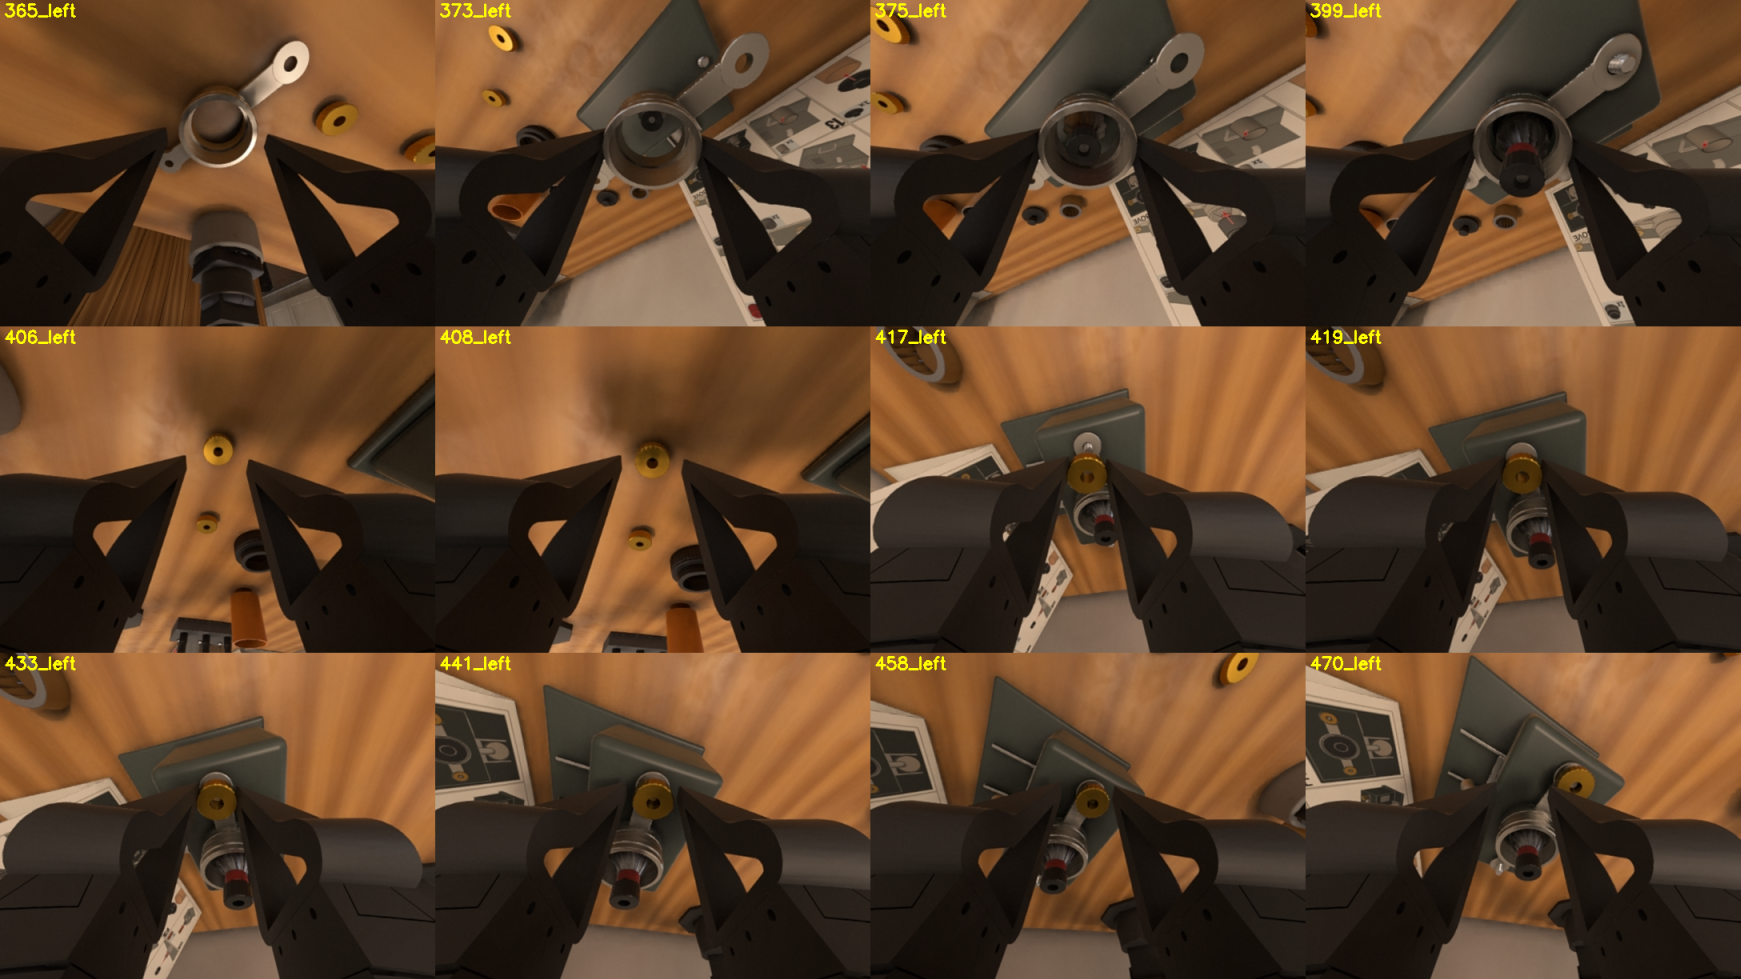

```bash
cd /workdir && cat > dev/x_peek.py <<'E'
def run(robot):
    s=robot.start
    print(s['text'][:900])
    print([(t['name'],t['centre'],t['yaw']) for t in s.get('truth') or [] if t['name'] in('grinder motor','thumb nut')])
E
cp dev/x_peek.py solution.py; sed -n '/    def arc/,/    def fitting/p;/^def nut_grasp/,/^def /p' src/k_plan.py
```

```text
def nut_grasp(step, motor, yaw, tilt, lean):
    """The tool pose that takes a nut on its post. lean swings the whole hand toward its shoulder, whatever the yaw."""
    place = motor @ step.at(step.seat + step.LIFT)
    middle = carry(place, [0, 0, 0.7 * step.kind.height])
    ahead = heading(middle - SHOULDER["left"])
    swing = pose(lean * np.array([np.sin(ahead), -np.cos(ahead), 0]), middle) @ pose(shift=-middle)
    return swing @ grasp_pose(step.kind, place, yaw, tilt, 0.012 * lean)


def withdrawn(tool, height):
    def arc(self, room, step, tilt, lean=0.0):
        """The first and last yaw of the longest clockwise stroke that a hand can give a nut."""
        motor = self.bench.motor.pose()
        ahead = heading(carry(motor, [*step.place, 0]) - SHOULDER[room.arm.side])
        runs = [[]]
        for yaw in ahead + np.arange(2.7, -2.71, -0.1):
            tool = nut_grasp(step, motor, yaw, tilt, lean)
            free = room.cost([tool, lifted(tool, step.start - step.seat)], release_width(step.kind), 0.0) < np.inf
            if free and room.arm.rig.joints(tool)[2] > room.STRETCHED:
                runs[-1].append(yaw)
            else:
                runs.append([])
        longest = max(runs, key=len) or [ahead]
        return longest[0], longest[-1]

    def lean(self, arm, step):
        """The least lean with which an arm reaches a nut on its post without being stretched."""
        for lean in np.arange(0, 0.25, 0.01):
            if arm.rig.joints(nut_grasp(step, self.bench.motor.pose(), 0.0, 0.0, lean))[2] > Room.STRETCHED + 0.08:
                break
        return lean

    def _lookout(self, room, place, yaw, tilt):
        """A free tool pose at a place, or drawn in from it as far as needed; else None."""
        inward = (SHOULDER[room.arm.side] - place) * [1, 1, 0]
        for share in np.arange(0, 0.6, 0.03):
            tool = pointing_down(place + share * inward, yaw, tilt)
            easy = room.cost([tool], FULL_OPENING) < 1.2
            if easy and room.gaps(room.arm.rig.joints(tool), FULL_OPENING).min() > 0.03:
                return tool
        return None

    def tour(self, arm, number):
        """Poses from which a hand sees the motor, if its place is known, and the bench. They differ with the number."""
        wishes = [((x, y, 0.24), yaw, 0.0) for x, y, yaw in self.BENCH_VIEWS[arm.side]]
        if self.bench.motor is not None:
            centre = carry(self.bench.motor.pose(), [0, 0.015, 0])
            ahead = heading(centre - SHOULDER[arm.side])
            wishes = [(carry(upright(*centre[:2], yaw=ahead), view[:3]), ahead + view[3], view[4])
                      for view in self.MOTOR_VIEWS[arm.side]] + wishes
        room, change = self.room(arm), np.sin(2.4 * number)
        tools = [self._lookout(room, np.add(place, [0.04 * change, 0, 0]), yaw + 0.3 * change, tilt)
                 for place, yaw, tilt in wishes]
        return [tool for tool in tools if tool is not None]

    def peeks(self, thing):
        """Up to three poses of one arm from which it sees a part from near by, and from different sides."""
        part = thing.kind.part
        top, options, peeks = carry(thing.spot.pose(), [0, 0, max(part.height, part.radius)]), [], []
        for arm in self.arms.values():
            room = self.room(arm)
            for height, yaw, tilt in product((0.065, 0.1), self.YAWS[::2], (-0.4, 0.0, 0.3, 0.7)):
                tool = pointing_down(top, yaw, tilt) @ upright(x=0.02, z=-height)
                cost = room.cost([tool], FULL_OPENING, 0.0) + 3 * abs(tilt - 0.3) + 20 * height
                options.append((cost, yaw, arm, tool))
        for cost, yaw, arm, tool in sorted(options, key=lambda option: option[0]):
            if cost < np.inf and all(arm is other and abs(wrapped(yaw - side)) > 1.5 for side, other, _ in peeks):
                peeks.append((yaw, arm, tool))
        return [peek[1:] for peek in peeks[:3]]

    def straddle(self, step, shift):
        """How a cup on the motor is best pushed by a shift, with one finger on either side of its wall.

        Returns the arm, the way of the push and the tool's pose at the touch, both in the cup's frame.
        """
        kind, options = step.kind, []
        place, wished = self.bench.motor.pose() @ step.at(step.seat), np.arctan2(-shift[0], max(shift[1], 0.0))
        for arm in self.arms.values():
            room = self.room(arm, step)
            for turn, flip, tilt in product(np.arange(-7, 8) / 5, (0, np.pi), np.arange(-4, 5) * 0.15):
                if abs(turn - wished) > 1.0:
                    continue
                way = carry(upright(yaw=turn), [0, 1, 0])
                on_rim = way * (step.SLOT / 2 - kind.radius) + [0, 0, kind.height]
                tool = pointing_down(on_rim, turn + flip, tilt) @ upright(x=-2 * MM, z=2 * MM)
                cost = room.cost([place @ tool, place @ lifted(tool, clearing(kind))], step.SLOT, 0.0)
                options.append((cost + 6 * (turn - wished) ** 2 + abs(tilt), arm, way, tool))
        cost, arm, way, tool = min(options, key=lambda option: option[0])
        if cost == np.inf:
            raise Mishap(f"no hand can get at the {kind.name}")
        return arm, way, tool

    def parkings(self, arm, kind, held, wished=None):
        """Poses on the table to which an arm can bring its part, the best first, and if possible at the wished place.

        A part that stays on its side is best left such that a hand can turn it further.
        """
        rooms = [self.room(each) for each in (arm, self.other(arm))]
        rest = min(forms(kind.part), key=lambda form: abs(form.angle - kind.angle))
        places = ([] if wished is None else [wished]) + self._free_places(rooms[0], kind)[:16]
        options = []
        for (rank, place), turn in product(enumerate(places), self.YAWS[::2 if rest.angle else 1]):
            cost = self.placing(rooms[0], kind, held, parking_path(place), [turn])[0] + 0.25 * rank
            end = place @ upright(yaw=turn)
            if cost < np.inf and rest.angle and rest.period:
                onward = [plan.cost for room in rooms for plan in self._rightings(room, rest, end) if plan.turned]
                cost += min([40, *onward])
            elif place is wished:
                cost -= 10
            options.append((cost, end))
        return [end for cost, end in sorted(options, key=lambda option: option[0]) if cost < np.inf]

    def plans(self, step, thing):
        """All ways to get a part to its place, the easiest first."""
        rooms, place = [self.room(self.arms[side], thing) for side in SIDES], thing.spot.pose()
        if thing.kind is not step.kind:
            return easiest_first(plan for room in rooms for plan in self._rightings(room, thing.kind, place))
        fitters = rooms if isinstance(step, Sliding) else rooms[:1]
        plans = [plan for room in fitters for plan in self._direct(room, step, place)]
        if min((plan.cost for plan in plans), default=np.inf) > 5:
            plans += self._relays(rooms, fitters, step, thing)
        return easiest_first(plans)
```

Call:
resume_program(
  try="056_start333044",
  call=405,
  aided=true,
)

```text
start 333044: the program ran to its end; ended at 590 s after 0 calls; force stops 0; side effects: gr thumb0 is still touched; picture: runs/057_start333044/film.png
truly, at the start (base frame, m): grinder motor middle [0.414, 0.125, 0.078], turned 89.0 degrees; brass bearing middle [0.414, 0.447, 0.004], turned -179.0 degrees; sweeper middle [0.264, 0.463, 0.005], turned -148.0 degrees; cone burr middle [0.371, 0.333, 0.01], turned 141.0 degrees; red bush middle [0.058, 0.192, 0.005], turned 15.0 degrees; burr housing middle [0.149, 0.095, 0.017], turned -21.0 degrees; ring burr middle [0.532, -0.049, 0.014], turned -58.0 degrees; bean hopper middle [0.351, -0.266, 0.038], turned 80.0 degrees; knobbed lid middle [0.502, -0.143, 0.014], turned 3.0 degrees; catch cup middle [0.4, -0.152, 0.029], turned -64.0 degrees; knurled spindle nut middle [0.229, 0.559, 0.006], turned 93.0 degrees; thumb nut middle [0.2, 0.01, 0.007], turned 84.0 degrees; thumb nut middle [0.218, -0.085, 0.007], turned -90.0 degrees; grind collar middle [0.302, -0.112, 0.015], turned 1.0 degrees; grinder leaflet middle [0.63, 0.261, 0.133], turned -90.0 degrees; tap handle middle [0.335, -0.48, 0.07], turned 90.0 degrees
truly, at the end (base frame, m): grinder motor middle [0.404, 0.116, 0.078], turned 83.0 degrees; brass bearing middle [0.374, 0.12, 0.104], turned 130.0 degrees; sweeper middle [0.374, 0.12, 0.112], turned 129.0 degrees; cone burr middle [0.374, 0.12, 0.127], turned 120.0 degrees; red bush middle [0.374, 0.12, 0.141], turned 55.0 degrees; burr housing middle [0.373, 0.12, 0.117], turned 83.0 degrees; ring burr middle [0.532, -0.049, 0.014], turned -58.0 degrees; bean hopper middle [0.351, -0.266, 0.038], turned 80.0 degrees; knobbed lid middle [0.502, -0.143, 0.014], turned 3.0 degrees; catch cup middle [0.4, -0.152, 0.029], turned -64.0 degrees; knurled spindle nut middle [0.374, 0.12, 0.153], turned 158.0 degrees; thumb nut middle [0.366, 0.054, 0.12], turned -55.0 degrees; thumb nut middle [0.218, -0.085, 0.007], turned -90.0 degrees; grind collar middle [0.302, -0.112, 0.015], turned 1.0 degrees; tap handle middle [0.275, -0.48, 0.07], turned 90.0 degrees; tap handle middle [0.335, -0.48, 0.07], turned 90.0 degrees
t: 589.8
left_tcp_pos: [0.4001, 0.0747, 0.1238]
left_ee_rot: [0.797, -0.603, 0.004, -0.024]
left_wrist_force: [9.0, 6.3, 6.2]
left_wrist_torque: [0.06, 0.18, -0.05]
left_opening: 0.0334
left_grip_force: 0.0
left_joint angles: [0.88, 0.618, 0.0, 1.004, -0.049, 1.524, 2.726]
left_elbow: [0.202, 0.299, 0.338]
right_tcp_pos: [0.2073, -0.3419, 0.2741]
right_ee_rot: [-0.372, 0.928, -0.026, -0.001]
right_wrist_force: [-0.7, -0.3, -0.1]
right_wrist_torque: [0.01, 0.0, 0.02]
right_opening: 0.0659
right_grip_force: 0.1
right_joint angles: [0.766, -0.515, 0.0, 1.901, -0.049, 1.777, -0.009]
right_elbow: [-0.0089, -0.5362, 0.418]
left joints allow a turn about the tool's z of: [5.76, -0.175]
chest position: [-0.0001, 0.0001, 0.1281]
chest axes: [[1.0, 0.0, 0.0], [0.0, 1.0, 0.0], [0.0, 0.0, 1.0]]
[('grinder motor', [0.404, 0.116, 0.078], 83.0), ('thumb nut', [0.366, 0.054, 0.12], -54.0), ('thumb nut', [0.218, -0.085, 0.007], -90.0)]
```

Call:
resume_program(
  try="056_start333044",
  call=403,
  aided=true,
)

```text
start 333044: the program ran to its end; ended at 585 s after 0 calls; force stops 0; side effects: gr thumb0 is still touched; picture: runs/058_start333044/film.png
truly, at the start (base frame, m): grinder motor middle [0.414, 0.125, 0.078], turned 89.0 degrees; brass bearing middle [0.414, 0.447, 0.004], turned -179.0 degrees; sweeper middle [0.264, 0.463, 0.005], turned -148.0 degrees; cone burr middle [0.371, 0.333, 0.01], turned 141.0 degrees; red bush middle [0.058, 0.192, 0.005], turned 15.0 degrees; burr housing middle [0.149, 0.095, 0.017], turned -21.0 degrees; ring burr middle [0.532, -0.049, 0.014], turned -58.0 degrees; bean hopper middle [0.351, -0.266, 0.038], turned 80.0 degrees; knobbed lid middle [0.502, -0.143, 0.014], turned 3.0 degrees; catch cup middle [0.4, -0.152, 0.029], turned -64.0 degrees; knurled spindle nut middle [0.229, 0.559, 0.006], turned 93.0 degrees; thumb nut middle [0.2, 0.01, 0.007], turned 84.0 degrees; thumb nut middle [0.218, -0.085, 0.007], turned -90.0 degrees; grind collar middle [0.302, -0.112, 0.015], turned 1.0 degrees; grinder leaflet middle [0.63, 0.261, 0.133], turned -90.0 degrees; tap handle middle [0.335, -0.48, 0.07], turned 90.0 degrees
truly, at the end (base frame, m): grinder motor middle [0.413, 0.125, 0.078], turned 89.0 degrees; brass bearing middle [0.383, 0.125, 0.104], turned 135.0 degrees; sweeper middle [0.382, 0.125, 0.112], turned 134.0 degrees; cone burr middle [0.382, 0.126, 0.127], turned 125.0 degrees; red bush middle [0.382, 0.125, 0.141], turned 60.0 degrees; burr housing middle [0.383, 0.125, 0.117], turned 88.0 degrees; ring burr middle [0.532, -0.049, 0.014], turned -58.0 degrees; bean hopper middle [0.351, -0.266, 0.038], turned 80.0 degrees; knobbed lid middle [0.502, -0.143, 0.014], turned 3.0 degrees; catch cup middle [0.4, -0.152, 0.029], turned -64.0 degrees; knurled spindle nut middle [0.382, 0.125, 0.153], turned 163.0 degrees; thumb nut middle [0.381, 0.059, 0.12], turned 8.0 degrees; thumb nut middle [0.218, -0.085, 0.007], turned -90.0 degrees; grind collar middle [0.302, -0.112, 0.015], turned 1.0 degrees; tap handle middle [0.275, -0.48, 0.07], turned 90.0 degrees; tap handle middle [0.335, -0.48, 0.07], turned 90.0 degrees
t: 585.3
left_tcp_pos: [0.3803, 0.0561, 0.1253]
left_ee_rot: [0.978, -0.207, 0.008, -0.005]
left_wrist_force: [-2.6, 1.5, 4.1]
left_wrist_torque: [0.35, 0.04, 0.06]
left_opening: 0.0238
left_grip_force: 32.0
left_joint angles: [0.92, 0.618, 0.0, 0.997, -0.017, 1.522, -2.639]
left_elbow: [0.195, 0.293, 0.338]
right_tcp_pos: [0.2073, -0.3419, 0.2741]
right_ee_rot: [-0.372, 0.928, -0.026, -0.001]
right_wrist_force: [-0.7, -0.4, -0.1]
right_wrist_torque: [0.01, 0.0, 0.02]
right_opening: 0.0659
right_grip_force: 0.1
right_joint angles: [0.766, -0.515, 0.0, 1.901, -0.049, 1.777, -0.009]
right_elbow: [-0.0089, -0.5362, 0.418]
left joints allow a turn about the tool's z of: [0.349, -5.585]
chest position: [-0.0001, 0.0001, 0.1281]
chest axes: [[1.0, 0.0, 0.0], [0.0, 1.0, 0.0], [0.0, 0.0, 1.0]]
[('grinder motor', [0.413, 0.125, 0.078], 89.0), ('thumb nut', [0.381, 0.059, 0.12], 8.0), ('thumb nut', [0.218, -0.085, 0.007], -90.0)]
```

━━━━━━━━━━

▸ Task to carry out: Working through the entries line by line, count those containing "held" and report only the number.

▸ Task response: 2